RADARSEMARANG.ID, Jumlah penderita Covid-19 terus bertambah. Meski demikian, jumlah yang sembuh juga semakin banyak. Upaya memutus rantai penularan harus dilakukan bersama-sama. Berikut bincang wartawan Jawa Pos Radar Semarang Sigit Andrianto bersama Kepala Dinas Kesehatan (Dinkes) Provinsi Jawa Tengah Yulianto Prabowo.

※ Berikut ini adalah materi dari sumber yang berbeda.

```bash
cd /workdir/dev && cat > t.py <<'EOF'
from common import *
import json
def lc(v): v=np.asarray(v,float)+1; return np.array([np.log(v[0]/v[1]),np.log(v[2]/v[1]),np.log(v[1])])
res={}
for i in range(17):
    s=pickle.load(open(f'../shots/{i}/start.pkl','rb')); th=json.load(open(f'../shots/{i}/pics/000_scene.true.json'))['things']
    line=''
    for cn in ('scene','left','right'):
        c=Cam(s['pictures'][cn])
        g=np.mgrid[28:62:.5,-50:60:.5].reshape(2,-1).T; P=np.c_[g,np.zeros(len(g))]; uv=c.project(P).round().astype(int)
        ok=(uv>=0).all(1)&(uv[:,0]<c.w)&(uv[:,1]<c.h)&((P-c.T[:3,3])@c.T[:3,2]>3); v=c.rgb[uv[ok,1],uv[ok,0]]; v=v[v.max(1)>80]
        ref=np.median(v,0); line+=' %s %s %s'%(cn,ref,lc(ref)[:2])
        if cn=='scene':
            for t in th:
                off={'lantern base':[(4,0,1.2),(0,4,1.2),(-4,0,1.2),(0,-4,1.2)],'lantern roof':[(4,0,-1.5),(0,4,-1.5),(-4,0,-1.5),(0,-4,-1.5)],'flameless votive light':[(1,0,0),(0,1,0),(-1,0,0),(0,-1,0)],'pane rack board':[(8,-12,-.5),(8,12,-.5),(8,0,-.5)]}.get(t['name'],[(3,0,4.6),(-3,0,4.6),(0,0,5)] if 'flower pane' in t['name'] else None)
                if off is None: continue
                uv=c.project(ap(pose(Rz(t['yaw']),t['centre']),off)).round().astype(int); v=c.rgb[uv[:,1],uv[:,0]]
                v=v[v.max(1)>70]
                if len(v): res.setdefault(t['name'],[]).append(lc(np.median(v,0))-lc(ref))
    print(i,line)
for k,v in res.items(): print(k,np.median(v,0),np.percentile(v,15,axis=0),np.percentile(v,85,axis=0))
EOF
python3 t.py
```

Jumlah penderita Covid-19 di Jawa Tengah terus meningkat?
Karena kita aktif melakukan pencarian sehingga ditemukan banyak kasus baru. Kami sudah melaksanakan setidaknya 6000 rapid test, terakhir kemarin ditemukan 53 kasus positif. Jumlah ini tersebar di seluruh kabupaten/kota di Jawa Tengah.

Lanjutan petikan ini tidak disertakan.